Mortgage penalties can cost thousands of dollars. They are one of the biggest reasons borrowers should compare more than the headline rate when choosing between open and closed products or deciding whether to refinance, sell, or switch lenders before maturity.
FCAC says a prepayment penalty may apply if you pay more than the allowed additional amount toward your mortgage, break the contract, transfer the mortgage to another lender before the end of the term, or repay the mortgage in full early, including after a sale.
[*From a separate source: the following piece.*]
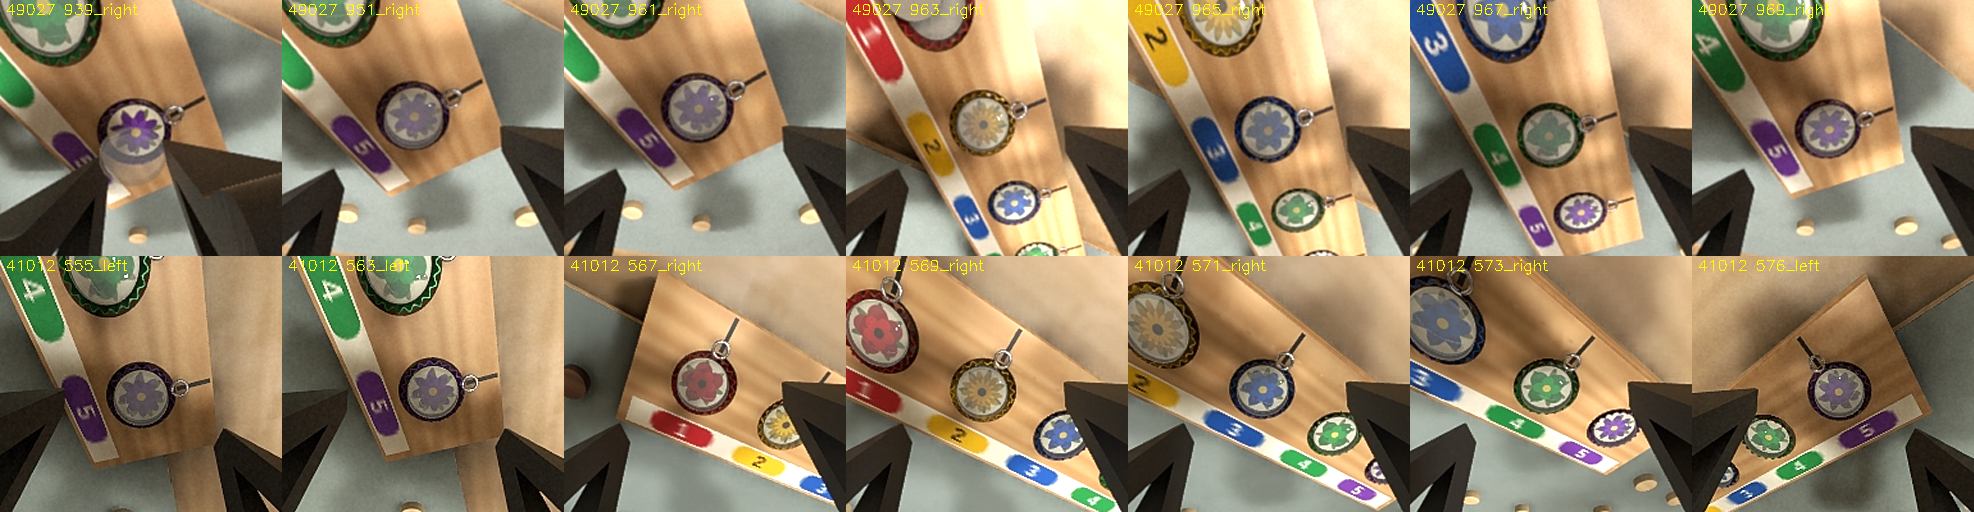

In practical Canadian borrowing, the biggest contrast is usually between open and closed mortgages. An open mortgage generally allows early payout without a prepayment penalty. A closed mortgage often does not. On many closed mortgages, the penalty is calculated as the higher of three months’ interest or an interest rate differential, but the exact formula and inputs come from the lender’s contract.
Penalty should also be separated from other costs. A borrower ending a mortgage early may also face administration charges, appraisal fees, reinvestment fees, or a mortgage discharge fee.
You took a five-year closed mortgage and now want to refinance after two years because rates fell or you need equity. Before the new mortgage can replace the old one, the lender calculates a break cost under the contract. That break cost is the mortgage penalty.
Mortgage penalty is not the same as every cost of ending a mortgage. It may be only one part of the total bill.
Another mistake is assuming the penalty applies only when selling the home. It can also arise on refinance, lender switch, or oversized lump-sum prepayment.
Penalty methods, discount treatment, posted-rate comparisons, and contract language vary widely by lender and mortgage type. The real penalty comes from the signed mortgage contract and lender calculation, not from a generic rule of thumb alone.